Выпив, Бутомский тактично (пальцами) достал кусок сельди из банки, съел его и, посидев для приличия еще секунд десять, поднялся.
— Ну, вы тут давайте… — попросил он, на что Сыромятников поднял сжатый в «рот фронт» кулак, гарантируя, что они тут дадут.
Когда Бутомский пришел проведать ход ремонта через неделю, в его квартире многое изменилось. Обои были содраны окончательно, в комнате была свалена горкой плинтусная доска, а в бульонной кастрюльке лежал окаменевший шпатель. От лужи на паркете на вечные времена остался белесый абрис.
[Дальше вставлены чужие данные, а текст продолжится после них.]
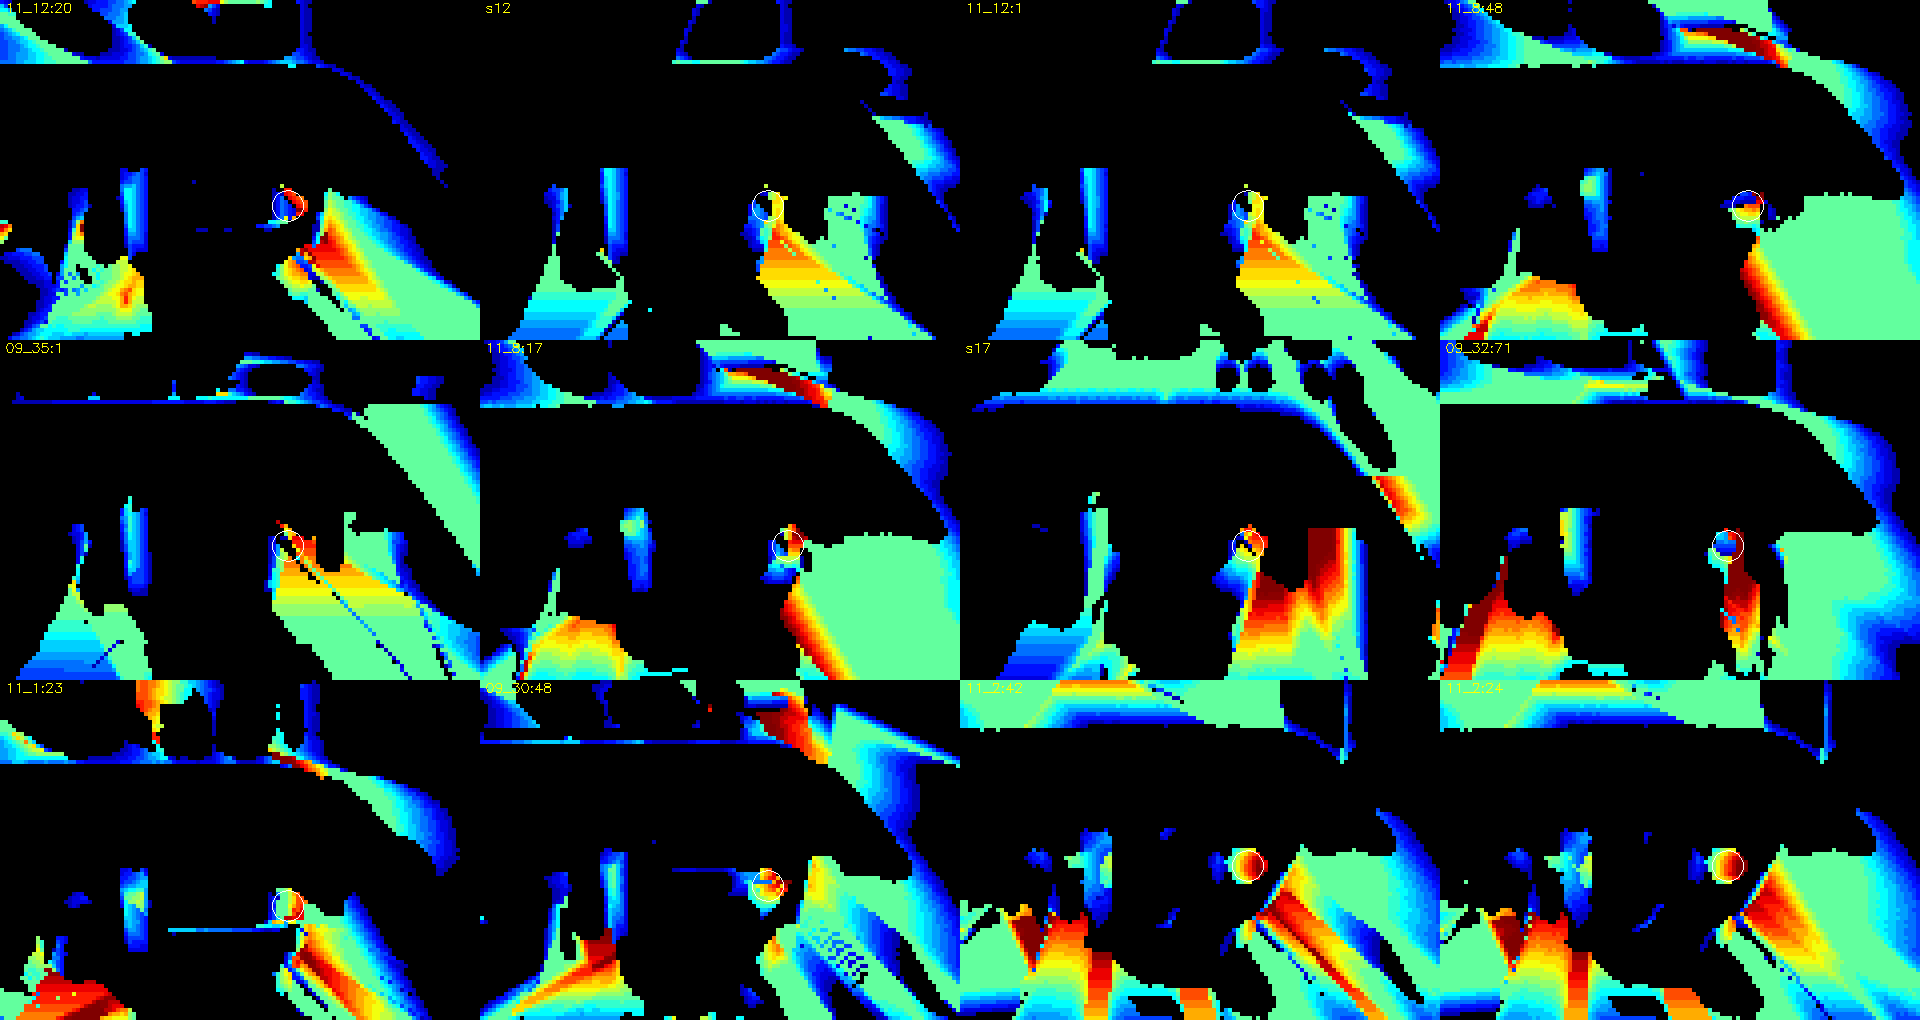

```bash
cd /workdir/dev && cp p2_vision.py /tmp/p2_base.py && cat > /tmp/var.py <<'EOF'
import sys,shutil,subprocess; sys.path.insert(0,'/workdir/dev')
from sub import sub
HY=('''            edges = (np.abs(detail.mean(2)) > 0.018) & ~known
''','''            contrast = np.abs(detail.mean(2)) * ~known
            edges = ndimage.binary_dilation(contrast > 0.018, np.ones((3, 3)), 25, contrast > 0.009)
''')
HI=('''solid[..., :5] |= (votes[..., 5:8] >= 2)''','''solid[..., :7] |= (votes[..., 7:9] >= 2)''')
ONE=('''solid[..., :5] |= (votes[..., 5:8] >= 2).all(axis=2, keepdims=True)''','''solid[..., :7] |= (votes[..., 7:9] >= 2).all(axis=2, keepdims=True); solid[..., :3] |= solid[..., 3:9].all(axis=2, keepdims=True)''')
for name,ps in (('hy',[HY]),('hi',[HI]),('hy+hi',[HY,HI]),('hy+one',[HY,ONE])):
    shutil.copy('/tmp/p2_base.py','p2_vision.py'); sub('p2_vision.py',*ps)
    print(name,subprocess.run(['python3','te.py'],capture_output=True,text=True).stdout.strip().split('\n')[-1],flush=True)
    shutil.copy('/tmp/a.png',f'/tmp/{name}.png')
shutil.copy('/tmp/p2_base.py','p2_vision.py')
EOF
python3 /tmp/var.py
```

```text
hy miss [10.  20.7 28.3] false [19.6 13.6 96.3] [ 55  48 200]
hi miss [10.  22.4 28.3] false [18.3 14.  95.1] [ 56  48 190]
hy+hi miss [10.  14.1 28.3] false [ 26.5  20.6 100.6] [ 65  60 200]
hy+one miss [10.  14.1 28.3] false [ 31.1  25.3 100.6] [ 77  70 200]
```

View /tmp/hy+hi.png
Несмотря на эти несомненные отличия, при входе в квартиру Бутомский испытал неприятное для психики чувство, которое французы называют «дежа вю»: мастера сидели в тех же позах, в каких он оставил их в прошлую среду.
— Здравствуйте, — с уважением отозвался на приход хозяина Геныч и пододвинул табуретку. Петя достал из сумки четвертый стакан, дунул в него и отработанным движением набулькал внутрь пять сантиметров.
По стаканам, налитым Петей, можно было проверять линейки.
— Ну! За богородицу, — сказал Сыромятников, и Бутомский понял, что вслед за гражданским самосознанием в бригаду проникло религиозное чувство.
Пока он обдумывал важность этого факта для судеб России, рабочие, почти не меняя мизансцены, отметили День знаний, йом-кипур и годовщину Великого Октября, а потом выпал снег.
На складах не было раствора, в магазинах — кафеля, и нигде в природе не было какой-то неведомой хреновины три на шестнадцать, без которой никак.
Больше по привычке, чем в желании что-либо изменить в этом праздничном мире, Бутомский зашел поздравить мастеров с католическим Рождеством — и застал их в той степени святости, когда тела еще не светятся, но глаза уже видят что-то свое.